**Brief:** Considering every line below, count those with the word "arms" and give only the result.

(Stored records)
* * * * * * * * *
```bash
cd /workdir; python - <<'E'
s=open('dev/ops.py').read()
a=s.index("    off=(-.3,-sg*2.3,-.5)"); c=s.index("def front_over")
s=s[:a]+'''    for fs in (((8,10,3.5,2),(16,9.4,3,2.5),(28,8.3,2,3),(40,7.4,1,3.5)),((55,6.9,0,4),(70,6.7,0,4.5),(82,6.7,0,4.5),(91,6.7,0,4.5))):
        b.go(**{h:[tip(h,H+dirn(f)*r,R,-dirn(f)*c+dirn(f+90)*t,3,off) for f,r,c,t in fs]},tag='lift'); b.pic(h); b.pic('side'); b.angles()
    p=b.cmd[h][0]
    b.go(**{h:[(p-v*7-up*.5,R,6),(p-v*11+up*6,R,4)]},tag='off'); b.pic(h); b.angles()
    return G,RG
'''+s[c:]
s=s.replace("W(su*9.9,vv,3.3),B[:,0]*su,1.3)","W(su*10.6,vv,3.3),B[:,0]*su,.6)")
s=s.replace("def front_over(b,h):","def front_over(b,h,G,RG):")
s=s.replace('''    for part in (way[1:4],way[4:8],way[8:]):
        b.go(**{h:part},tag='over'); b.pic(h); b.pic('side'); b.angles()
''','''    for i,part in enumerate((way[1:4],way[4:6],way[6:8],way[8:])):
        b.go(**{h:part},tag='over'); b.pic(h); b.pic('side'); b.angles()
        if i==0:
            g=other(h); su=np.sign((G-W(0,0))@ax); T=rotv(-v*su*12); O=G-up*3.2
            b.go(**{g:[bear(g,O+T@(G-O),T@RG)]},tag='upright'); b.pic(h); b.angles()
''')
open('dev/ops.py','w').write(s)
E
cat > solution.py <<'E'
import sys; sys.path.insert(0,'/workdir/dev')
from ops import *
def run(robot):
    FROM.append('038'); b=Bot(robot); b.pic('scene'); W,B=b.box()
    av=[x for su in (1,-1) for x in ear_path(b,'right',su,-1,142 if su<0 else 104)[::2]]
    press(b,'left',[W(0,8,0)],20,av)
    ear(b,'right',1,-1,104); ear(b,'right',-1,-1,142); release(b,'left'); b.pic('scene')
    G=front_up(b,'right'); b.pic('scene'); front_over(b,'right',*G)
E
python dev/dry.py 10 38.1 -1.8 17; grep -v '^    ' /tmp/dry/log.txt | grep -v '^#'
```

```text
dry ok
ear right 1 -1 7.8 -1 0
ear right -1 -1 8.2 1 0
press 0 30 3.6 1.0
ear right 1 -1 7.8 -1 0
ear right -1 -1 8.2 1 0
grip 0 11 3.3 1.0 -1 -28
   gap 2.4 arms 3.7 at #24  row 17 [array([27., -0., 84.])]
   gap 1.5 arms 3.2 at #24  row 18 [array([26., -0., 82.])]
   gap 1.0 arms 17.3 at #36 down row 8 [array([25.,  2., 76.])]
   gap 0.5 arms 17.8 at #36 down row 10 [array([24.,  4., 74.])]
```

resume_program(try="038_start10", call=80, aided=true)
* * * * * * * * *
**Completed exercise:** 4